QST de W1AW
Propagation Forecast Bulletin 29 ARLP029
From Tad Cook, K7VVV
Seattle, WA July 21, 2000
To all radio amateurs
SB PROP ARL ARLP029
ARLP029 Propagation de K7VVV
This has been quite a week for solar activity, with blasts of solar wind dominating space weather news. Saturday was the big day for HF radio blackouts and aurora, with the planetary A index jumping to an incredible 152 and the mid-latitude A index at 148. The planetary K index, updated every three hours, was at 9 for three readings on Saturday. A K index reading of 9 over a 24-hour period would be equivalent to an A index of 300. This is big, really big.
These numbers are associated with an extreme geomagnetic storm that was nearly off the scale. On Friday one of the most powerful solar flares of the current cycle triggered a storm of protons directed toward earth. The Solar and Heliospheric Observatory recorded a full halo coronal mass ejection heading toward earth at greater than one-million meters per second.
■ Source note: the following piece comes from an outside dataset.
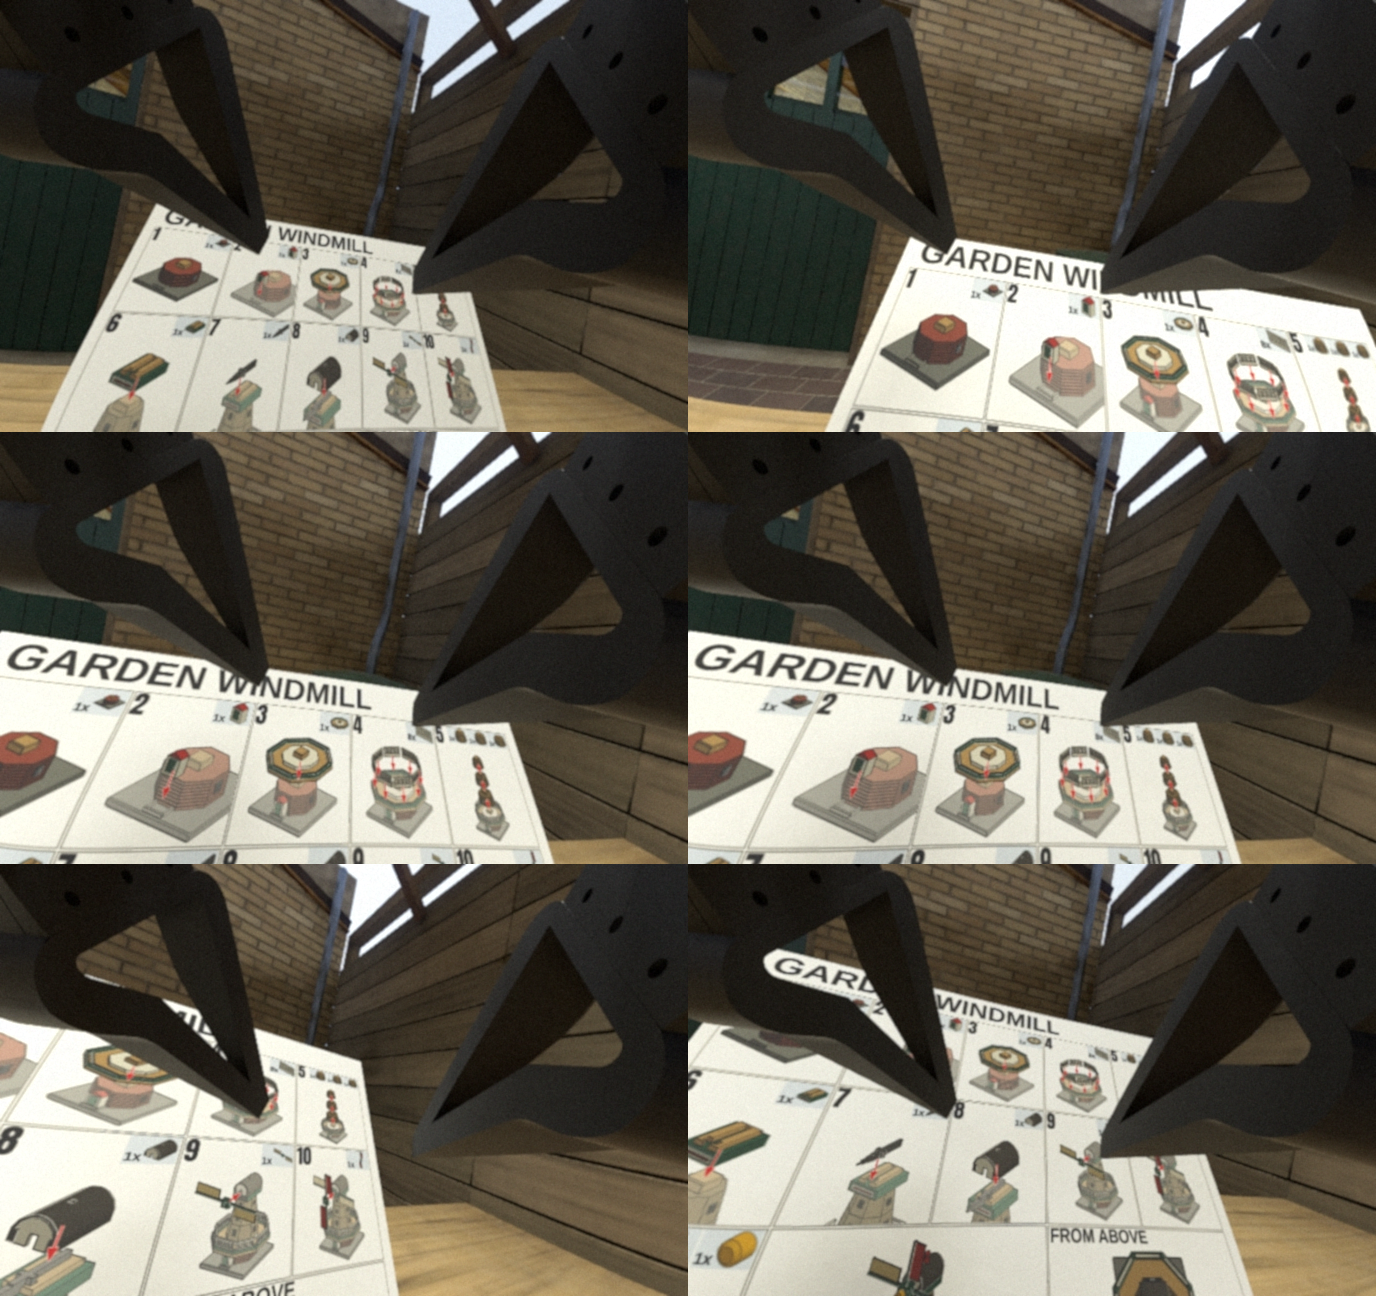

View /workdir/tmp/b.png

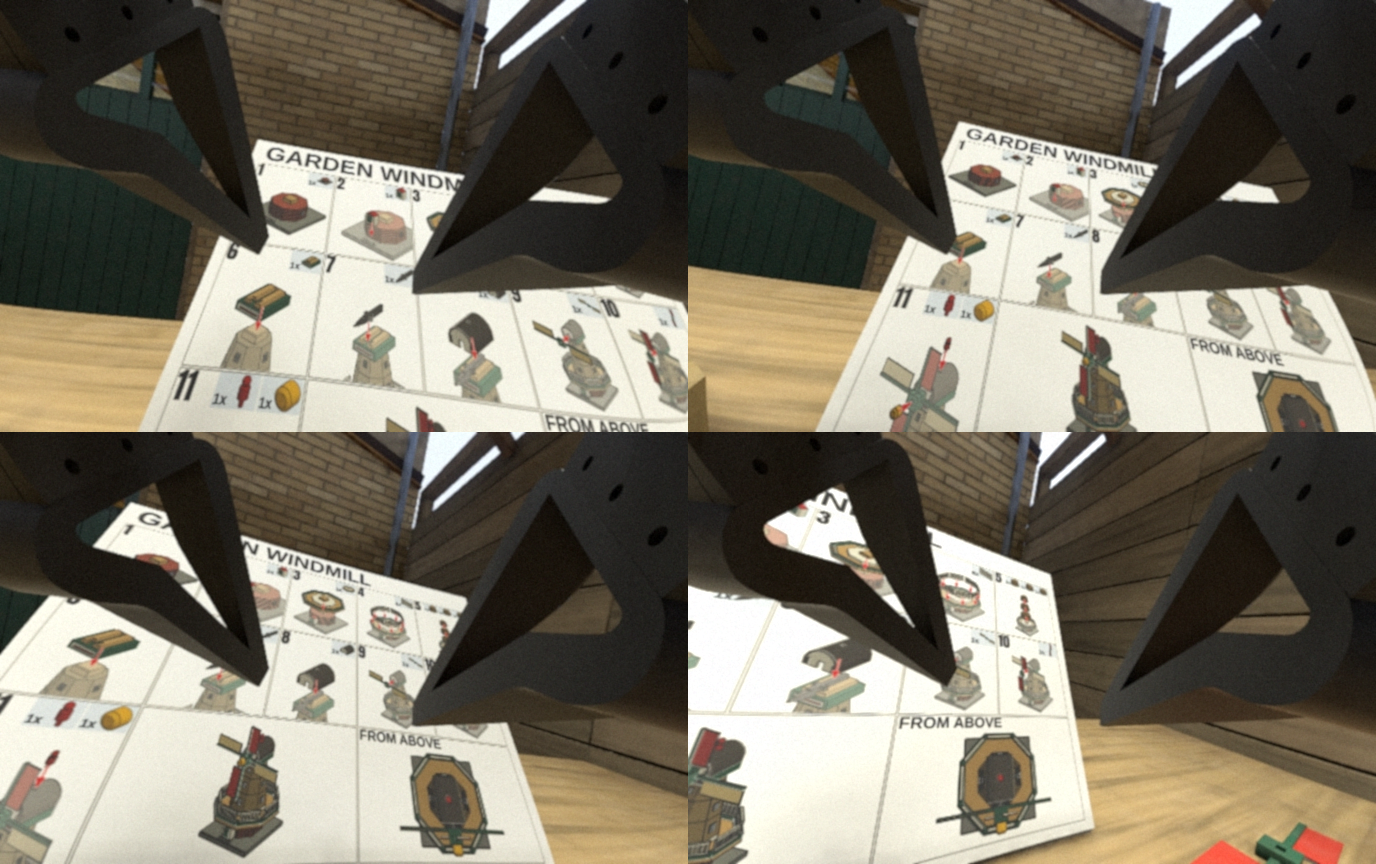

Check out animations of this event at http://sohowww.nascom.nasa.gov/data/CME/.
There are only a few events of this magnitude in the average solar cycle. The only factor that probably impeded a spectacular aurora visible far down into the U.S. was that this is the summer season. A dark evening sky would reveal a rich tapestry of northern lights. Of course, it being winter in the southern hemisphere, bright displays were reported in Australia and New Zealand. The author made a weak attempt Saturday night, walking barefoot into the middle of the street and trying to peer north past city lights, but no auroral glow was visible. Seattle is north of the 47th parallel, and although there were no local reports of aurora, there were observations as far south as 40 degrees in Europe, Asia, and parts of Eastern North America. If you point your web browser toward http://www.sec.noaa.gov/info/kp-aurora.html you will see a nice map from the June, 1968 issue of Sky and Telescope which shows how far south aurora may be visible depending on the planetary K index. What is not clear from this map is whether it shows how far south the edge of the aurora extends, or how far south it is visible when looking north.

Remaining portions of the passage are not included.